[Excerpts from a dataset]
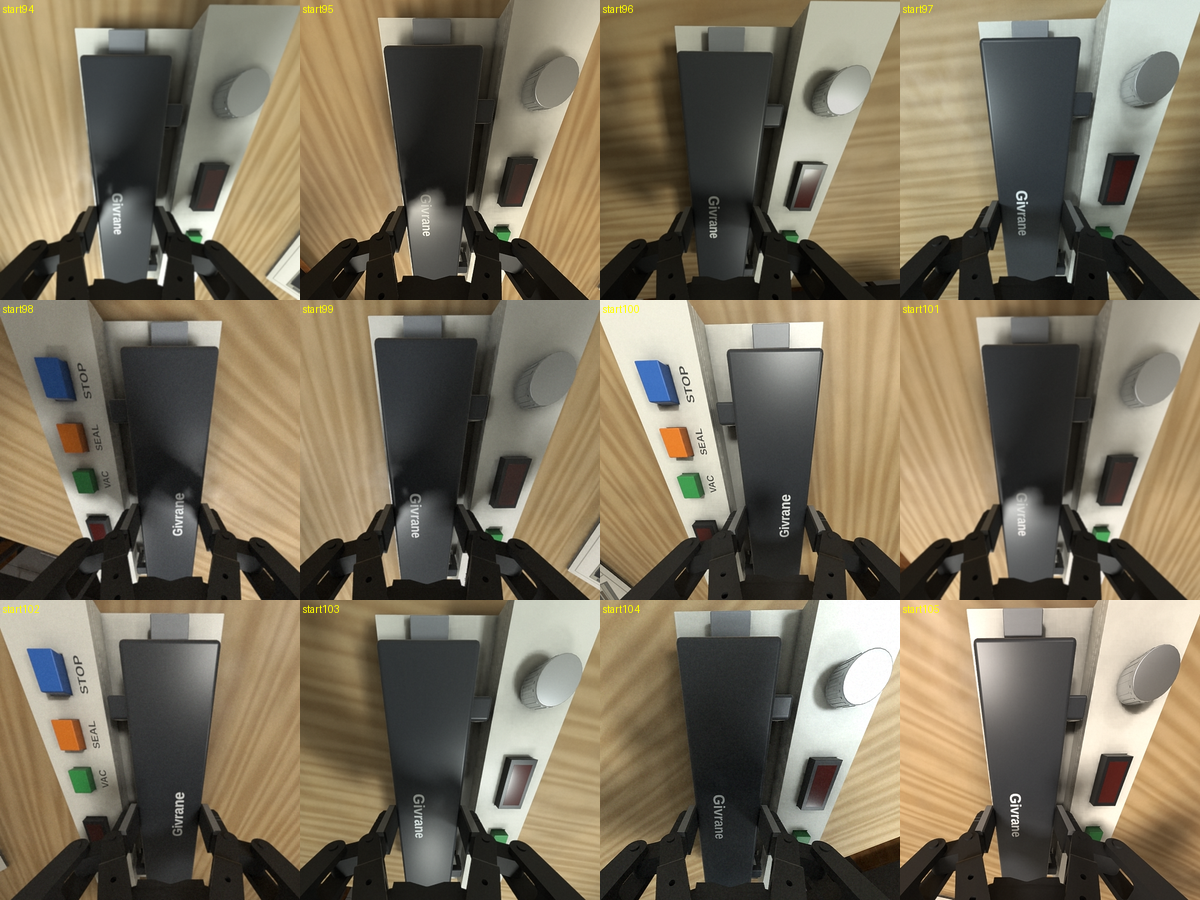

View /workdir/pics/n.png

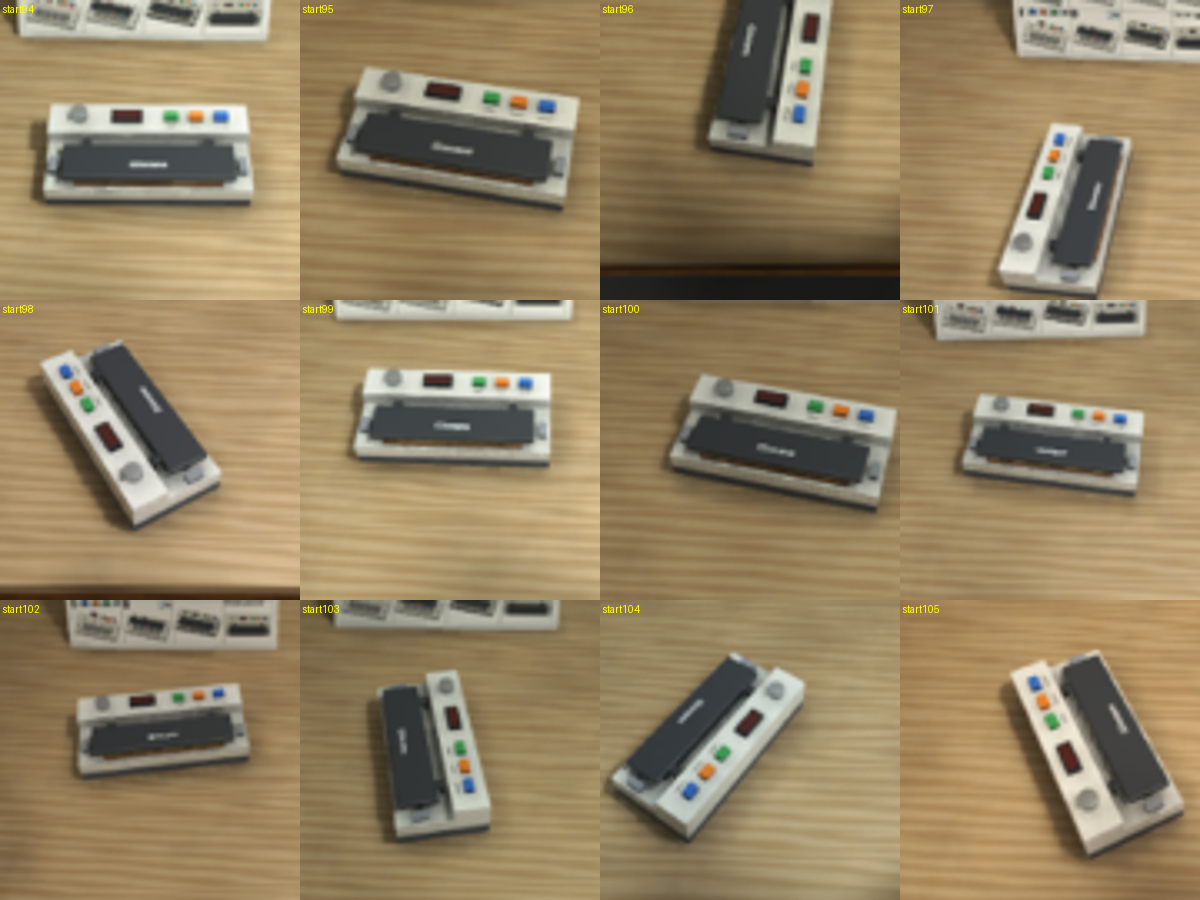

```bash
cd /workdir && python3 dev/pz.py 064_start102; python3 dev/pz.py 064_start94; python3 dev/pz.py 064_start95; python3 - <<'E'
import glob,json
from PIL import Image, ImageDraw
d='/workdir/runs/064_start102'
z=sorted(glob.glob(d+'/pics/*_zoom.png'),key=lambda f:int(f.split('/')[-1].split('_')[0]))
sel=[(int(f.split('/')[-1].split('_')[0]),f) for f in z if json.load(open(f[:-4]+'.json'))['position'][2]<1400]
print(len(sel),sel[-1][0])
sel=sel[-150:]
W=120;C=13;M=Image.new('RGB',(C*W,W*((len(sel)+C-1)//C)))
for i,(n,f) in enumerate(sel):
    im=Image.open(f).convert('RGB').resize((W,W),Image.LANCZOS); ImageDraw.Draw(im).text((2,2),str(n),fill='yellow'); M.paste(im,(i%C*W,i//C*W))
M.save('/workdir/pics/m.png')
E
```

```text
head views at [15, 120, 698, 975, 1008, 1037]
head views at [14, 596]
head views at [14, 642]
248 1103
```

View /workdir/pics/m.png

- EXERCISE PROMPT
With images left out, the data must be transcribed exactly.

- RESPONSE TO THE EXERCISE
View /workdir/pics/n.png


```bash
cd /workdir && python3 dev/pz.py 064_start102; python3 dev/pz.py 064_start94; python3 dev/pz.py 064_start95; python3 - <<'E'
import glob,json
from PIL import Image, ImageDraw
d='/workdir/runs/064_start102'
z=sorted(glob.glob(d+'/pics/*_zoom.png'),key=lambda f:int(f.split('/')[-1].split('_')[0]))
sel=[(int(f.split('/')[-1].split('_')[0]),f) for f in z if json.load(open(f[:-4]+'.json'))['position'][2]<1400]
print(len(sel),sel[-1][0])
sel=sel[-150:]
W=120;C=13;M=Image.new('RGB',(C*W,W*((len(sel)+C-1)//C)))
for i,(n,f) in enumerate(sel):
    im=Image.open(f).convert('RGB').resize((W,W),Image.LANCZOS); ImageDraw.Draw(im).text((2,2),str(n),fill='yellow'); M.paste(im,(i%C*W,i//C*W))
M.save('/workdir/pics/m.png')
E
```

```text
head views at [15, 120, 698, 975, 1008, 1037]
head views at [14, 596]
head views at [14, 642]
248 1103
```

View /workdir/pics/m.png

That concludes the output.